Ha contribuito senza dubbio alla sensazione la nostra incredibile sistemazione: un appartamento di 60 mq con 200 mq di terrazzo in un residence superlusso (ovviamente decaduto) sul lungomare in direzione Ospedaletti, con garage per ogni appartamento, cancelli elettrici, portinaio e bagnino per la piscina di acqua di mare in dotazione. La popolazione del residence era composta al 100% da nonne e nonni con nidiate di nipotini al seguito e l’immancabile tata filippina. I genitori della prole si vedevano solo nel weekend e comprendevano capitani d’industria, dirigenti di finanziarie, primari e avvocati di chiara fama dell’area Savoia-Austroungarica. Le nonne passavano tutto il giorno a giocare a canasta in piscina (appositamente dotata di tavoli verdi) e a lamentarsi del bagnino che non rimetteva a posto le sdraio e non faceva più servizio bar. Insomma, una delizia per i miei sensi soggiogati da otto anni di calvinismo inzuppato di capitalismo sfrenato. Ho barato a gogo sui miei allori accademici e sulla mia professione, dando ad intendere di essere una top manager nel terziario avanzato che si diletta di pubblicare opere letterarie nel tempo libero, contando sul fatto che le nonne non sanno distinguere Lulu dalla Mondadori ne’ tantomeno uno strategy director da un managing director. L’ho fatto non per snobismo, ma per godermi la trasformazione repentina delle loro maniere nei confronti di tutta la mia famiglia. Poi il vikingo si è presentato in piscina sfoggiando la sua chioma fiammante e la sua aderentissima tutina da ciclista e la mia quotazione è salita di mille punti. Non avevo mai fatto caso alla cosa in Olanda, ma sotto il sole sanremese il vikingo in tenuta ciclistica è da palpitazioni preorgasmiche, sicuramente tra le ultrasessantenni che non vedono tanto ben di dio dagli anni di piombo.

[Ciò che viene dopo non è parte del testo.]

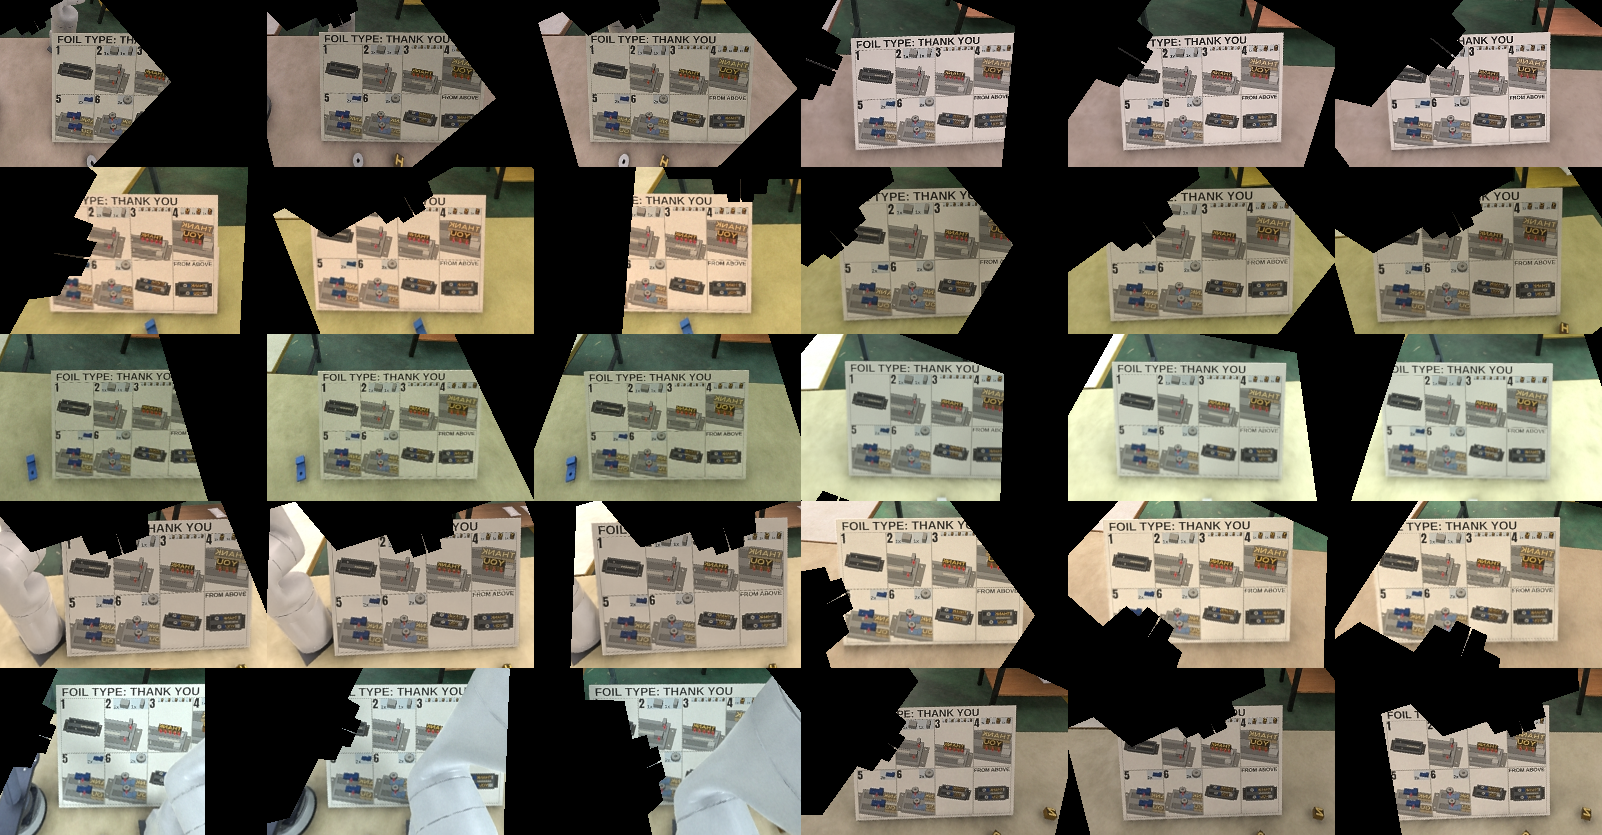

La nostra giornata standard si apriva con colazione in terrazza, poi il clan Cassone scendeva al mare o in piscina mentre mia madre si occupava delle pulizie (impossibile dissuaderla) e il vikingo se ne andava in giro per le montagne circostanti in bicicletta, poi pranzo in terrazza, pennica in attesa del rientro del vikingo dal suo giro, ritorno in piscina, eventuale spesa nel super a 50 metri, cena e poi lasciavamo Matteo a mia madre e ce ne andavamo a fare la passeggiata fino al porto. Andata e ritorno son più di 6 km: son tornata in Olanda che sembravo un figurino. Ero talmente entusiasta che dopo la prima cena a casa, aiutata da una situazione meteorologica che ricordava il microclima sanremese, ho proposto al vikingo di andare a fare una passeggiata sul lungoparco del quartiere e mi sono depressa immediatamente dopo. E’ incredibile come in Olanda non esista un posto equivalente ai nostri passeggi, sia che siano lungomare o semplicemente in centro città. Ancor più che dopo Ischia – che comunque rimane un luogo da sogno e quindi ben distinto dalla realtà quotidiana – dopo essere stata a San Remo l’Olanda mi sta stretta. Sto pensando seriamente che come passo intermedio prima di stabilirmi permanentemente a Ischia potrei provare ad abitare a San Remo, almeno durante tutte le vacanze scolastiche da qui al 2011.